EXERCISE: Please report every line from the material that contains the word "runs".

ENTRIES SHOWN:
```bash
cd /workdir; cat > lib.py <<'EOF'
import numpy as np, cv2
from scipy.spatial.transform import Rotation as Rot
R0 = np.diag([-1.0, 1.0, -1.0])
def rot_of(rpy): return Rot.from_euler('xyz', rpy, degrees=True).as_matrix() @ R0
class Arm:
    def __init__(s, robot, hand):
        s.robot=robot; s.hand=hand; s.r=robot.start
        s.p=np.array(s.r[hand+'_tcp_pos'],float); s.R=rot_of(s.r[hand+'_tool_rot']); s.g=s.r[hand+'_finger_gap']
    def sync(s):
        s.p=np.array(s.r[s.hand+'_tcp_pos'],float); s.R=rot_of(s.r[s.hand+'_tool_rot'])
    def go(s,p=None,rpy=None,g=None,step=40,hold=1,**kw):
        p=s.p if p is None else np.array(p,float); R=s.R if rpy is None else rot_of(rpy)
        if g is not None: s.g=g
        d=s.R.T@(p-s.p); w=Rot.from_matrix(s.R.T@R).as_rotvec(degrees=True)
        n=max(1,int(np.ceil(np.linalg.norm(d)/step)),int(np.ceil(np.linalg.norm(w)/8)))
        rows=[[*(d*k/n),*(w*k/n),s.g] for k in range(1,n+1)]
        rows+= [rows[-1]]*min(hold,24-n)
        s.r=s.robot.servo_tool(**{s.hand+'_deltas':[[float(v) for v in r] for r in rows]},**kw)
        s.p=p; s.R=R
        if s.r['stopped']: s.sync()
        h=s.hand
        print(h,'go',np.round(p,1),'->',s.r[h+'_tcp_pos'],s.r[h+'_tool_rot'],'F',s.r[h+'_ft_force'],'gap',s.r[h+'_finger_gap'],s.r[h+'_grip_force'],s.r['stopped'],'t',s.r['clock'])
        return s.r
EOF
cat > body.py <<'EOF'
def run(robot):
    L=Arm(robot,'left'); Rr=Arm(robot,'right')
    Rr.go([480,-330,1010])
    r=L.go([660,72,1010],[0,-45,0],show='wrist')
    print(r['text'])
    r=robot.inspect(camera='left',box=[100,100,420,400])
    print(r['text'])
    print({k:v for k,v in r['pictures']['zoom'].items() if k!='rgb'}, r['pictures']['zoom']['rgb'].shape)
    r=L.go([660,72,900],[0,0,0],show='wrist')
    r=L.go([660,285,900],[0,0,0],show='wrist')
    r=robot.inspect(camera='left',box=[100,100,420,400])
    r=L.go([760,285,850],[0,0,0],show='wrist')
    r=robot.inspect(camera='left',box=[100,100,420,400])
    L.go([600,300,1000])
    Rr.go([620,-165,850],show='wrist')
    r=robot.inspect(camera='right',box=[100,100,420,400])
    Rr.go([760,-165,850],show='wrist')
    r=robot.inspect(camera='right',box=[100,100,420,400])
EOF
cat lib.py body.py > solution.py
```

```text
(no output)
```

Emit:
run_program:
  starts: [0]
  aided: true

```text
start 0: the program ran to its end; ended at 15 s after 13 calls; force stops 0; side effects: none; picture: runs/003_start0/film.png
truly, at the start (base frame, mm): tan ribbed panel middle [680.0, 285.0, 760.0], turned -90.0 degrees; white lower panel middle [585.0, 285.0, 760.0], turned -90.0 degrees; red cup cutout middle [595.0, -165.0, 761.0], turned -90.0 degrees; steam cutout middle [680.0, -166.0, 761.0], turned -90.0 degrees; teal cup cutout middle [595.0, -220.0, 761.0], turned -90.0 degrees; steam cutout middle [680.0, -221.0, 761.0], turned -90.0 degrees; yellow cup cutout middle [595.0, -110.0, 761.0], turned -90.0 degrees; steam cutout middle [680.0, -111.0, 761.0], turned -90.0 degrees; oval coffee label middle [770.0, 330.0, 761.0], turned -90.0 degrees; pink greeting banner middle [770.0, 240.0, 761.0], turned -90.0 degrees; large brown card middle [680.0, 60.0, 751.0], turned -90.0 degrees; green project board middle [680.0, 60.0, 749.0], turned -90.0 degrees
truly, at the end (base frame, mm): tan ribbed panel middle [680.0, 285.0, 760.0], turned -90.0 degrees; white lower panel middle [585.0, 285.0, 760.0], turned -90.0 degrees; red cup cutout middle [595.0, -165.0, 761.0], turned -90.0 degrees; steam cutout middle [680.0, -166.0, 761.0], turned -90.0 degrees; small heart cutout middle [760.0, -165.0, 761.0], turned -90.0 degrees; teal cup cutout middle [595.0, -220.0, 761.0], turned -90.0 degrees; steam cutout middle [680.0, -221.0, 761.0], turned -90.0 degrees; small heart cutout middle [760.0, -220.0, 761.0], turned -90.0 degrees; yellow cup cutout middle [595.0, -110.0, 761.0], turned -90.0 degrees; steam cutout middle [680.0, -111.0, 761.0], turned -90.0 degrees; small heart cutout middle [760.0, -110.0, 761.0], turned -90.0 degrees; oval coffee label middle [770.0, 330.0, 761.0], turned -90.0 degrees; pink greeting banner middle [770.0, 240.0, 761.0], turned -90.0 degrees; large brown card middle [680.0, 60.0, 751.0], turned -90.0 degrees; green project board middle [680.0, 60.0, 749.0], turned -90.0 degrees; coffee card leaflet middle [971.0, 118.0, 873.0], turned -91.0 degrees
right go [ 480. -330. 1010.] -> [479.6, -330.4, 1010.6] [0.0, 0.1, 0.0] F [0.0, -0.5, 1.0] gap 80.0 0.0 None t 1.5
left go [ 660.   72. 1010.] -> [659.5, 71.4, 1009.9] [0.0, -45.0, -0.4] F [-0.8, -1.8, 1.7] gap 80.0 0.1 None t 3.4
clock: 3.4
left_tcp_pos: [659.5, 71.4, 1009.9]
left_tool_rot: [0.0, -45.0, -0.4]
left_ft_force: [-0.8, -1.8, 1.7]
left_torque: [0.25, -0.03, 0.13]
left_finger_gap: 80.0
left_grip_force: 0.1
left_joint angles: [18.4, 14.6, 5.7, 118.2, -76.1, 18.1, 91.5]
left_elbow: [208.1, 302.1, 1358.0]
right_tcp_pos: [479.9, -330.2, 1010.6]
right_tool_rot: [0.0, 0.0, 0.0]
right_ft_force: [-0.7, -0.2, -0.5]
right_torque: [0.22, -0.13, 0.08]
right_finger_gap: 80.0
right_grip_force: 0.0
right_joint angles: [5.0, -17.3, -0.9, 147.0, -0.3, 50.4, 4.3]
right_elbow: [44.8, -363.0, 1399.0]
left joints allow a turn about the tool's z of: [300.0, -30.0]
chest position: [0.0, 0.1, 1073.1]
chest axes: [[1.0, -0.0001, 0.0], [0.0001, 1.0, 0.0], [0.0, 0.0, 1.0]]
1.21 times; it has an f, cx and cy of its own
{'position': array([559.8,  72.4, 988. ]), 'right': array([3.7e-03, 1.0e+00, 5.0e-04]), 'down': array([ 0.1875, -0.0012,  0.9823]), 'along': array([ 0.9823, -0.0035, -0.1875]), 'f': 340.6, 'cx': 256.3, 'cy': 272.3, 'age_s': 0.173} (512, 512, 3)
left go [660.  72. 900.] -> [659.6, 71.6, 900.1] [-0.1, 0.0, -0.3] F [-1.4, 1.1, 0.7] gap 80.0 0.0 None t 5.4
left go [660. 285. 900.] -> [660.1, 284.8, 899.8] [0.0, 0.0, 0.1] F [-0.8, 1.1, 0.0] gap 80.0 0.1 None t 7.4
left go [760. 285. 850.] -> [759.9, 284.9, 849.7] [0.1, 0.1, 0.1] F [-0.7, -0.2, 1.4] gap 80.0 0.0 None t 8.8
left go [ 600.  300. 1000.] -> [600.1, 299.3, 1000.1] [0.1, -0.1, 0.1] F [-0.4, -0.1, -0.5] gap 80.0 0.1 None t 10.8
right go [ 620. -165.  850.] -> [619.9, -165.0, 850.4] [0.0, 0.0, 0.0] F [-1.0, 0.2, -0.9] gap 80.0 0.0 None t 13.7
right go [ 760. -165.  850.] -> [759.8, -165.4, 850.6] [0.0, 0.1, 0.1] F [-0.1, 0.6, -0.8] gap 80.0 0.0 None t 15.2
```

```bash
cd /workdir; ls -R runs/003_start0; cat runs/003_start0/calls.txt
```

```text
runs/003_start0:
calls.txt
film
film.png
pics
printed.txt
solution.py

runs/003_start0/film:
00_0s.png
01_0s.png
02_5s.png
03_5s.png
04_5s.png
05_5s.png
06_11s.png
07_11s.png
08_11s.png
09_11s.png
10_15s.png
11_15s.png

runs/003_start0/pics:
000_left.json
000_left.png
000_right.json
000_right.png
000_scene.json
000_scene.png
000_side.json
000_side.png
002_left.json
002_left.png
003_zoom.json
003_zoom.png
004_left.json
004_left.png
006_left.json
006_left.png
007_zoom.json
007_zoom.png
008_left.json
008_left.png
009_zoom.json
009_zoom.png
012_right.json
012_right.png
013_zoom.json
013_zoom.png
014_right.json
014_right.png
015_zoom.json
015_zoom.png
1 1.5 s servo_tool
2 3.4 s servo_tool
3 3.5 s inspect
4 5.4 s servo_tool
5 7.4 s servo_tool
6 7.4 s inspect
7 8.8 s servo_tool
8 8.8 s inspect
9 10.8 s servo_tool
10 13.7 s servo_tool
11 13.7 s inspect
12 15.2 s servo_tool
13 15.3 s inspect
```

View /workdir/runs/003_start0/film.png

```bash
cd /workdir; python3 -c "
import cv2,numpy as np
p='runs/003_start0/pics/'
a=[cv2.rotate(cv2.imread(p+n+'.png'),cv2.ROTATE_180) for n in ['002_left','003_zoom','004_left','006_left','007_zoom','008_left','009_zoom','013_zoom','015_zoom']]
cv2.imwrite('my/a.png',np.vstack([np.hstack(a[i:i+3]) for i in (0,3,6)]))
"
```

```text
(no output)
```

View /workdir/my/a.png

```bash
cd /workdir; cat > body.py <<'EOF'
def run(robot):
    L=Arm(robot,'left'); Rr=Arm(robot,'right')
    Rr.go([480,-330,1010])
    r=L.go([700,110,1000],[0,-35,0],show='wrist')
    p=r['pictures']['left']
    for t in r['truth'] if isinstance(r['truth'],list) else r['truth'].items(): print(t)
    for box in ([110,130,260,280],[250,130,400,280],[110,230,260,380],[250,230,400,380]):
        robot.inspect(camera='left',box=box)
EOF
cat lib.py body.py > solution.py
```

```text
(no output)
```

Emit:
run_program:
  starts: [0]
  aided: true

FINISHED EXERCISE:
start 0: the program ran to its end; ended at 15 s after 13 calls; force stops 0; side effects: none; picture: runs/003_start0/film.png
cd /workdir; ls -R runs/003_start0; cat runs/003_start0/calls.txt
runs/003_start0:
runs/003_start0/film:
runs/003_start0/pics:
View /workdir/runs/003_start0/film.png
p='runs/003_start0/pics/'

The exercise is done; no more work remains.